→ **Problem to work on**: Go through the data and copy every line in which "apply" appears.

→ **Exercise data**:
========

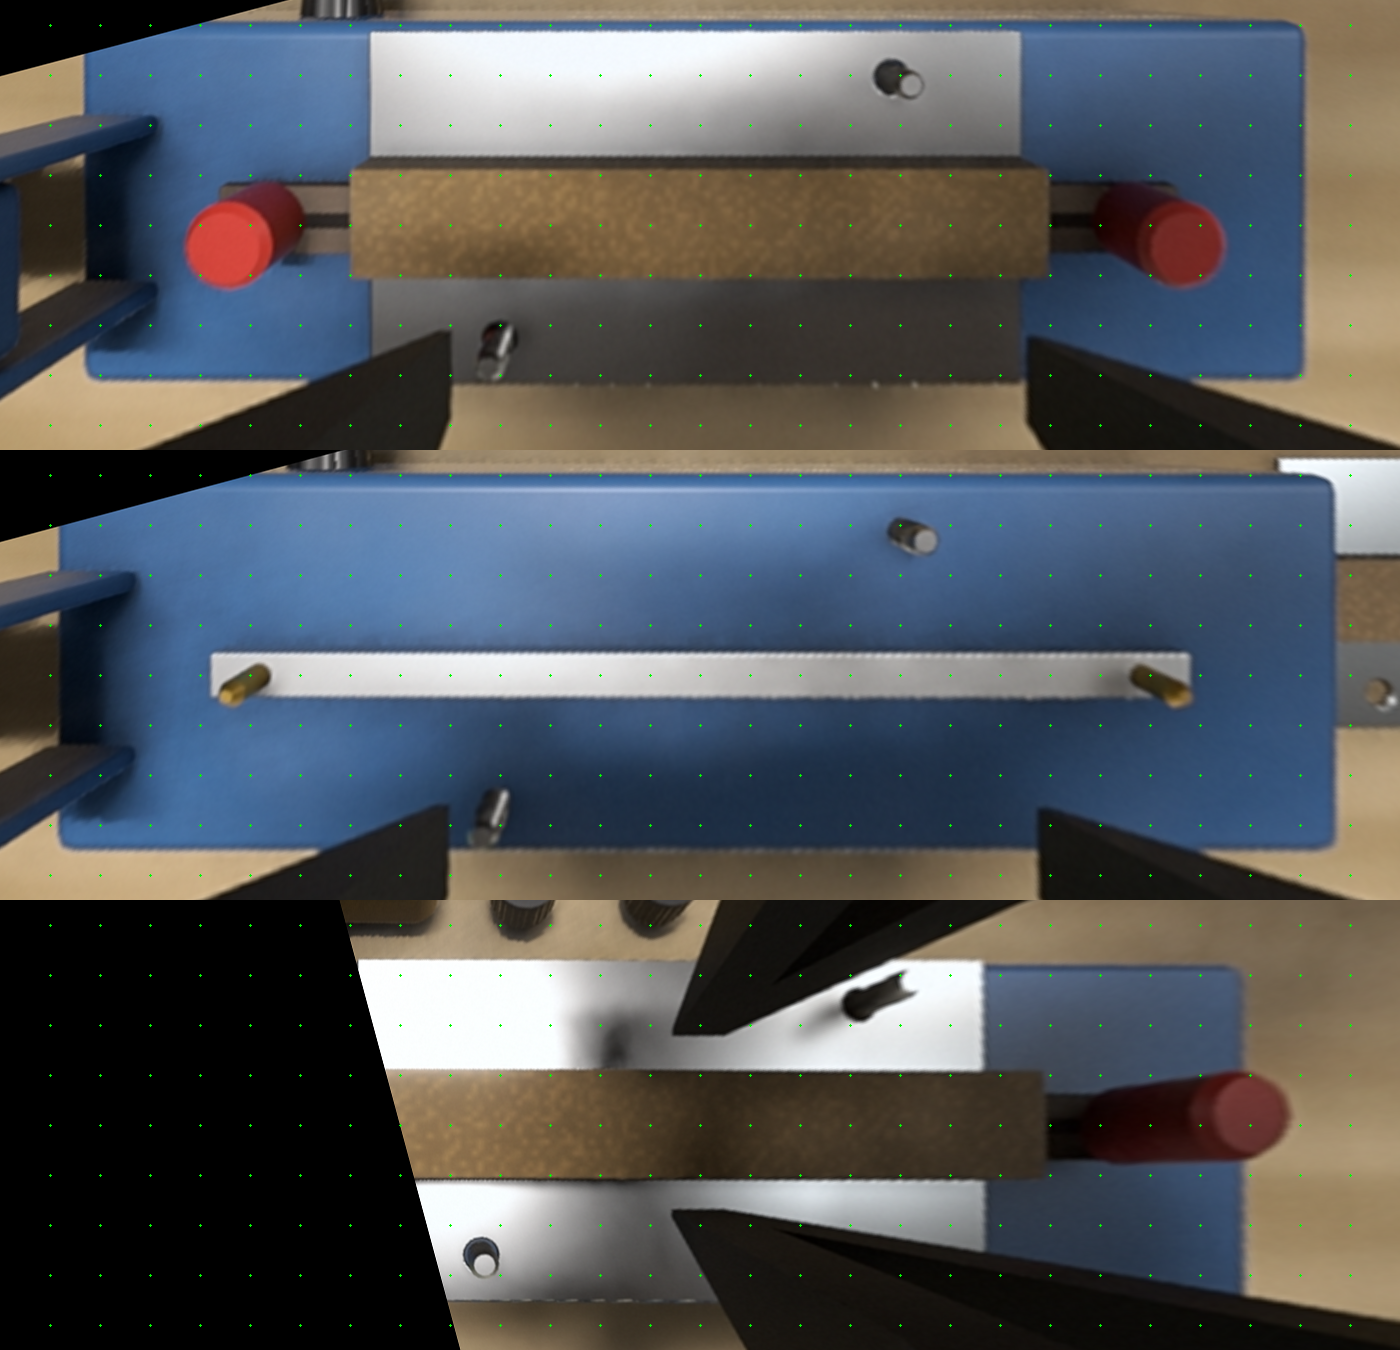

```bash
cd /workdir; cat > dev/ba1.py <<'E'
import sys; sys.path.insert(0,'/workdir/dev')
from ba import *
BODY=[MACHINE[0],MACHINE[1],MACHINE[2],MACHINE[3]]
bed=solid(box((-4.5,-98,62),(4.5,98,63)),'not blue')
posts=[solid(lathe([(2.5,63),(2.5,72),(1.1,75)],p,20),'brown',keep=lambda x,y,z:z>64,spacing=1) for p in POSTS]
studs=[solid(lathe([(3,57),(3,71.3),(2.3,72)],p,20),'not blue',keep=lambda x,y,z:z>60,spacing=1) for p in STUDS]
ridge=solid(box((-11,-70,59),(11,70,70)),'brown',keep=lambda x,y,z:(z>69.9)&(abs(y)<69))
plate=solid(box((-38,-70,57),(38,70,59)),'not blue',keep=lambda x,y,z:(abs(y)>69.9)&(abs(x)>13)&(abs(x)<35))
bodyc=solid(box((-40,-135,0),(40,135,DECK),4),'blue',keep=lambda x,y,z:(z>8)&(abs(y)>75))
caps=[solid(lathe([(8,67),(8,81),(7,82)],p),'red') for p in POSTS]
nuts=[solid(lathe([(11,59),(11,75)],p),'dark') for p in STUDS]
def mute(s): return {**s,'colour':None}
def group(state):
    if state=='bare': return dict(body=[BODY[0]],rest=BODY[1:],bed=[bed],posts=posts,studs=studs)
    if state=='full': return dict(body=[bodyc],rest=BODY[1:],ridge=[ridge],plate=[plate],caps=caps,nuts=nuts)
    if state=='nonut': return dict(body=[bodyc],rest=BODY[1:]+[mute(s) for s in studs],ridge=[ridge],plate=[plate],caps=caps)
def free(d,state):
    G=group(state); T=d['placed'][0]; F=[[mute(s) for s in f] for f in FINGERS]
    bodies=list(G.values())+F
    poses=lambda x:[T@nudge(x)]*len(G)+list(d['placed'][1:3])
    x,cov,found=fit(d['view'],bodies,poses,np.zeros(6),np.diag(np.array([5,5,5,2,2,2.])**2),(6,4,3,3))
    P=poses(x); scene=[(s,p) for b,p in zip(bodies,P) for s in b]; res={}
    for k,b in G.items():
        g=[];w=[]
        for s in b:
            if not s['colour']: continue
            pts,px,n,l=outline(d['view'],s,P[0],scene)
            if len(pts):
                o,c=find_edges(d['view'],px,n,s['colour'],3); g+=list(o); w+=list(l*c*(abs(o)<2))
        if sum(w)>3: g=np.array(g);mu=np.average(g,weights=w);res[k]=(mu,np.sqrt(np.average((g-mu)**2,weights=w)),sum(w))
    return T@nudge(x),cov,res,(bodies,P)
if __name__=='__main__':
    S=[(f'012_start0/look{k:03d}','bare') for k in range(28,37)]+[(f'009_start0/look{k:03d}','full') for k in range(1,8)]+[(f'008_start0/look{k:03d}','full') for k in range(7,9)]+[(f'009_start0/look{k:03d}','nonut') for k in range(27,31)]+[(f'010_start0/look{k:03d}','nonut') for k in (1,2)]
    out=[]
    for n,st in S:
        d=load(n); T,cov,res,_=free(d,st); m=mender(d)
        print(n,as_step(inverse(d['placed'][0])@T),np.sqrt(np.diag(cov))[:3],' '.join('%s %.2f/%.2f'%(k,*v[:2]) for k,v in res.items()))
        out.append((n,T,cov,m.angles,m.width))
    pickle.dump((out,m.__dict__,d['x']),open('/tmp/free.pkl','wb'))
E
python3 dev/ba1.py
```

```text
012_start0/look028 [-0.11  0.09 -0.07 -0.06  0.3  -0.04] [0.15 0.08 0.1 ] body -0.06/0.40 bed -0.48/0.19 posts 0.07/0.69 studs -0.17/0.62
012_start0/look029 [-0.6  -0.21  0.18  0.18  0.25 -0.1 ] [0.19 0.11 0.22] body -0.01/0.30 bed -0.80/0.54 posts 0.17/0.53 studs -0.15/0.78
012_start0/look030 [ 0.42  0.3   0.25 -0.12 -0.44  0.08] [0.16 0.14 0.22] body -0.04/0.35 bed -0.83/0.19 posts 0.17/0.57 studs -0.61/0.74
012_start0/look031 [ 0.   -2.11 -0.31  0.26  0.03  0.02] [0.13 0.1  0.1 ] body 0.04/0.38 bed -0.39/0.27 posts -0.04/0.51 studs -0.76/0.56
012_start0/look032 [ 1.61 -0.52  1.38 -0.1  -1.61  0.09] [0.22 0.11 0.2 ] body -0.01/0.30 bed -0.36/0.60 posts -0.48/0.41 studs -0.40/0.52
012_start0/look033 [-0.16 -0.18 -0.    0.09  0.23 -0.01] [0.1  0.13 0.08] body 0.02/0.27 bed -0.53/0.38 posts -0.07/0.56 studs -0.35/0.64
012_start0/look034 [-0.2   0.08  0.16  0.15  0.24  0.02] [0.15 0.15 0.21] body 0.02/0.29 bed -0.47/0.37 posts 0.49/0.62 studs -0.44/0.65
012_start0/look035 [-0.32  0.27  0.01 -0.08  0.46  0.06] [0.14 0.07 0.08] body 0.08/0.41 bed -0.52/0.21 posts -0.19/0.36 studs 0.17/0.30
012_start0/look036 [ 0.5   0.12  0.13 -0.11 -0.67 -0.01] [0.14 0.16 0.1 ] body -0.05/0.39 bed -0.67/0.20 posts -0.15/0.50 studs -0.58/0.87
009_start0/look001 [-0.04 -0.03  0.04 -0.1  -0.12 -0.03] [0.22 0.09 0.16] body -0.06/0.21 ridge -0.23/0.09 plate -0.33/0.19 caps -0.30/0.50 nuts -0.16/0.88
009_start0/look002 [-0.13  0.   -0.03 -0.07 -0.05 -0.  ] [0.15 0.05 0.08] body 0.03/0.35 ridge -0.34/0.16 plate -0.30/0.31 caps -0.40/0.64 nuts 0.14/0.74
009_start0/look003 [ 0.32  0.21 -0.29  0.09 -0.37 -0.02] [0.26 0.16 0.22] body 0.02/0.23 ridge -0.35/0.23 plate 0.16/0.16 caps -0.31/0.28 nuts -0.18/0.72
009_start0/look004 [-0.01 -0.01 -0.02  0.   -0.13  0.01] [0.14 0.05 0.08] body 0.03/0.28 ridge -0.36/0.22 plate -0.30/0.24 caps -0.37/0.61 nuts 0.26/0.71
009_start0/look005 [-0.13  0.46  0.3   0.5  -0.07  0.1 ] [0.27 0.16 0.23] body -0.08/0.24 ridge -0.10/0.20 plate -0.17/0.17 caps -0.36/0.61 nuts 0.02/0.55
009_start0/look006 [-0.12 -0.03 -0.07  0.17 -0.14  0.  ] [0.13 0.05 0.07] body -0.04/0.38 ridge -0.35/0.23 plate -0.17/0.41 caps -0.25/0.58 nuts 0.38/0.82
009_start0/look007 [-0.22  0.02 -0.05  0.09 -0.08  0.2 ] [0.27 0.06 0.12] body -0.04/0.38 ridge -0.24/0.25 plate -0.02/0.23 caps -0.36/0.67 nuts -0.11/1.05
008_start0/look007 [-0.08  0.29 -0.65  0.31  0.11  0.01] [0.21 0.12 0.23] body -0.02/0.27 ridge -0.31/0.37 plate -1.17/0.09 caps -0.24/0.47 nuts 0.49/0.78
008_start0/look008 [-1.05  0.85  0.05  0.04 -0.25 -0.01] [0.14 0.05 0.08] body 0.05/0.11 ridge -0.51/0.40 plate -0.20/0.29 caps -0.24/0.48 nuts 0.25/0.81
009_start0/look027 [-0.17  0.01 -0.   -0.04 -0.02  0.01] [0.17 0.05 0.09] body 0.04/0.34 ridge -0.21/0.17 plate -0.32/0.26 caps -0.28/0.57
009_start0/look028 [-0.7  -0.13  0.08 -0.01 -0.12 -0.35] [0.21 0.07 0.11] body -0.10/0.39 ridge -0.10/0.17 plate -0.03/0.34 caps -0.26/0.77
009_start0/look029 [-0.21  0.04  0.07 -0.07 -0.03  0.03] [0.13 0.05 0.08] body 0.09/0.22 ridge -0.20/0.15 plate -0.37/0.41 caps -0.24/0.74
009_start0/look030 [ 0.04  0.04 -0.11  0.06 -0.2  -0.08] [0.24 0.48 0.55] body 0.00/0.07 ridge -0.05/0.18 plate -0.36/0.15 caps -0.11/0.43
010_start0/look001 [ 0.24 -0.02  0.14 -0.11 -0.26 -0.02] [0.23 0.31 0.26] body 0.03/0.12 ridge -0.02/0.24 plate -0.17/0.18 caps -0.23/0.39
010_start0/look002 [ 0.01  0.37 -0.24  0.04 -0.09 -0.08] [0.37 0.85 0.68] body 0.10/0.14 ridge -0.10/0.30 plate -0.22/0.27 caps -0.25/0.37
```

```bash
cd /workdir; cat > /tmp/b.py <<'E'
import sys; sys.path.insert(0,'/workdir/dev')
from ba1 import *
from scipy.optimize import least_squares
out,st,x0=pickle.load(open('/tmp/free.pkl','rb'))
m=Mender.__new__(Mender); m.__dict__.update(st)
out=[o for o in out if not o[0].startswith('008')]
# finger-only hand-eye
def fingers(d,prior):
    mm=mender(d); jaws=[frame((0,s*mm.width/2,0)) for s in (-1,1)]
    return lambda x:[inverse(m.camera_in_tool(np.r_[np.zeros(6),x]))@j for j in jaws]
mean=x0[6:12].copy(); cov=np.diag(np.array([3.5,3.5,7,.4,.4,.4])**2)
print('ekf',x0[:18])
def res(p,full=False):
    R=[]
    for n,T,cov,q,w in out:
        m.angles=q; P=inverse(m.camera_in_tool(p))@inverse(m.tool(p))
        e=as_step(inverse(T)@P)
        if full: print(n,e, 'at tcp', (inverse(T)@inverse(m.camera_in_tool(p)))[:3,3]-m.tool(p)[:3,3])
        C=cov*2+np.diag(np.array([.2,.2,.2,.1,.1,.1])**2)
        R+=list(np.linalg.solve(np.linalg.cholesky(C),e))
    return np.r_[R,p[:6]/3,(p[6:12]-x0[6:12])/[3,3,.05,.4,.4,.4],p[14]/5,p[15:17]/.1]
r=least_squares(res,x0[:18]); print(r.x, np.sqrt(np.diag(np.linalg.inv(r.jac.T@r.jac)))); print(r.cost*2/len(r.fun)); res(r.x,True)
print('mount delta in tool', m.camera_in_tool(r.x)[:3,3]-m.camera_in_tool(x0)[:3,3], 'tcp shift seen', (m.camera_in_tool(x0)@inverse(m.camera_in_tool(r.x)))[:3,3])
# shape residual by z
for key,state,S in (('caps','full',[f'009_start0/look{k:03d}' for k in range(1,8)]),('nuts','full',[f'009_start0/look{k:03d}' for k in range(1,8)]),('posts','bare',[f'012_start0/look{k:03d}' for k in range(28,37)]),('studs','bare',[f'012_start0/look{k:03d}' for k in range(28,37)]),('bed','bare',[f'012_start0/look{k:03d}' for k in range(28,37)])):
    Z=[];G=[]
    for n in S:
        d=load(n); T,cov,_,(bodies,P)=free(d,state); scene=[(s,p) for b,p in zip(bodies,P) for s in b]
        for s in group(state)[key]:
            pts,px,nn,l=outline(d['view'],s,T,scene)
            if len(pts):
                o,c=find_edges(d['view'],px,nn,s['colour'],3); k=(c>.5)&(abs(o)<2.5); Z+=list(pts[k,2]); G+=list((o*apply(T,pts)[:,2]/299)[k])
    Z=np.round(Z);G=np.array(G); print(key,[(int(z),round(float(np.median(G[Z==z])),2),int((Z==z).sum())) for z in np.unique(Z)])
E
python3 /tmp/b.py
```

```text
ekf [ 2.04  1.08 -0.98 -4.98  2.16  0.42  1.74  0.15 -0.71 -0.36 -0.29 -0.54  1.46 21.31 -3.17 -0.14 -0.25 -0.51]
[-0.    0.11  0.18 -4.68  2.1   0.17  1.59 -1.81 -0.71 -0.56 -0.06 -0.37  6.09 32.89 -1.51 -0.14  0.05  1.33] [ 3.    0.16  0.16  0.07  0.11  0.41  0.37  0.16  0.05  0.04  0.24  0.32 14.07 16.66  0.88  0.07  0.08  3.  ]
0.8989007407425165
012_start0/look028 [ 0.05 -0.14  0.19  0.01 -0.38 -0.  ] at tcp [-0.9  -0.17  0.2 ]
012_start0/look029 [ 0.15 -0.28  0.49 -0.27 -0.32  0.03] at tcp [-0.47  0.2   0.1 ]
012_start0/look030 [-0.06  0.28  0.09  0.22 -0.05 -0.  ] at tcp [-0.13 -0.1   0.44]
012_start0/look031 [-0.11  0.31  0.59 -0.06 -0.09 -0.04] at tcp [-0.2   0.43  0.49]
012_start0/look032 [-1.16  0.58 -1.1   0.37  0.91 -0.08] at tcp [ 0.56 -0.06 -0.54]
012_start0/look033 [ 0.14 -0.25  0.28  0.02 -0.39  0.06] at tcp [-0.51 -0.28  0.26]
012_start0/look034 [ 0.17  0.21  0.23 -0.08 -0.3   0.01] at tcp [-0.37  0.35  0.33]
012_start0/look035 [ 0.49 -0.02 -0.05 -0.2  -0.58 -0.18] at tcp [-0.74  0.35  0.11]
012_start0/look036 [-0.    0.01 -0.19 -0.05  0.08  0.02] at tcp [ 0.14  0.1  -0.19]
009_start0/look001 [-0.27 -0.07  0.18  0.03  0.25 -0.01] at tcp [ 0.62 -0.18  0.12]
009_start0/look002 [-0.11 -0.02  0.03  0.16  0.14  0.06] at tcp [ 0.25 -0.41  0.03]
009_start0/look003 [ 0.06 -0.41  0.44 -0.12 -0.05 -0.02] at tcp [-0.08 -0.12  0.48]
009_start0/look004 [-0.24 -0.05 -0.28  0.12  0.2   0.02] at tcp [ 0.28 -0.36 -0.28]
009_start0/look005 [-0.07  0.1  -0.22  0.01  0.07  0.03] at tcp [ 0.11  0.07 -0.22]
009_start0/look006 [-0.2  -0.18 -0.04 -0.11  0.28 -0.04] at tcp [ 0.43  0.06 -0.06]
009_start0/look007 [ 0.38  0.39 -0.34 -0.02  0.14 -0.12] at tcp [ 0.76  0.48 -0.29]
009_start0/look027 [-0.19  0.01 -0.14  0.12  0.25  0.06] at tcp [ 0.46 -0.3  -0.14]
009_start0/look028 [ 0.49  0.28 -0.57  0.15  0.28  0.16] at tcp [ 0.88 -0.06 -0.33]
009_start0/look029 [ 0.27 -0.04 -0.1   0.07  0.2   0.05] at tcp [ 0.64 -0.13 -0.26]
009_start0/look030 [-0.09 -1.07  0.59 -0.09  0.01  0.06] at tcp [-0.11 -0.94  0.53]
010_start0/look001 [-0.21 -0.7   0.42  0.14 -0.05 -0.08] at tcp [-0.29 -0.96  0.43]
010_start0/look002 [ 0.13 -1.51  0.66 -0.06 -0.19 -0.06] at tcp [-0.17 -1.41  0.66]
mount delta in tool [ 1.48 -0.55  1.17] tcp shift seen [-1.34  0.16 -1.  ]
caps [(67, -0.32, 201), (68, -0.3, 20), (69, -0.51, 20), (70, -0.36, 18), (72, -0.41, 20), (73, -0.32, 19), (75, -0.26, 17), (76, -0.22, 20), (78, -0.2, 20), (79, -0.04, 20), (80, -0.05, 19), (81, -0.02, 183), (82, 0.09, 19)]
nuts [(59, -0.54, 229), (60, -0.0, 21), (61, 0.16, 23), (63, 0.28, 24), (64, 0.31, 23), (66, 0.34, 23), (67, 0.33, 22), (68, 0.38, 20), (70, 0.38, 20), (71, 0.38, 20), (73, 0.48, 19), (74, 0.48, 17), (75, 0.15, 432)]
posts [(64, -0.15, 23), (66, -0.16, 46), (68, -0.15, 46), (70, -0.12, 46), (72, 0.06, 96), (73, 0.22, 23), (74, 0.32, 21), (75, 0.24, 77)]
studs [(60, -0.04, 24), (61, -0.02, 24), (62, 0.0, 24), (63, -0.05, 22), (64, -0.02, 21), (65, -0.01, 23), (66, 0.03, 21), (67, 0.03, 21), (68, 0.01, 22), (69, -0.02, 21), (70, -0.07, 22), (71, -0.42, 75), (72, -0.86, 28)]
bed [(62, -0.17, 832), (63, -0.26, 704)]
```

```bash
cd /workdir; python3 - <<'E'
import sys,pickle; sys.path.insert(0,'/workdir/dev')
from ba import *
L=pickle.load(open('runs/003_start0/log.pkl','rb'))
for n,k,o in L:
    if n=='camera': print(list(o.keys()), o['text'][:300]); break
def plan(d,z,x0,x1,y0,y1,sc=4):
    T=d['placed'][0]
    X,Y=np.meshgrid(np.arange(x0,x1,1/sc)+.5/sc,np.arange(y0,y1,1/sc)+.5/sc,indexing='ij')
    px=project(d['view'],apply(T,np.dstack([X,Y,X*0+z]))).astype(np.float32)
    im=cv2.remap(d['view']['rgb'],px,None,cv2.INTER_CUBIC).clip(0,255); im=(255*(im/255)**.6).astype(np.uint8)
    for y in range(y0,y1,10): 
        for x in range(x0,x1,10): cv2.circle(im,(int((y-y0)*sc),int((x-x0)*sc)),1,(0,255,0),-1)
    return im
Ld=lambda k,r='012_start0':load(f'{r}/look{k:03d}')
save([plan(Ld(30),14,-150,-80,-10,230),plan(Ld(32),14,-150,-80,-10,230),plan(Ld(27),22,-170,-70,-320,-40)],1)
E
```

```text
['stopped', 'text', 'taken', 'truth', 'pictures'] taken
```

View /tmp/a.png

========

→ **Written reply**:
                o,c=find_edges(d['view'],px,nn,s['colour'],3); k=(c>.5)&(abs(o)<2.5); Z+=list(pts[k,2]); G+=list((o*apply(T,pts)[:,2]/299)[k])
    px=project(d['view'],apply(T,np.dstack([X,Y,X*0+z]))).astype(np.float32)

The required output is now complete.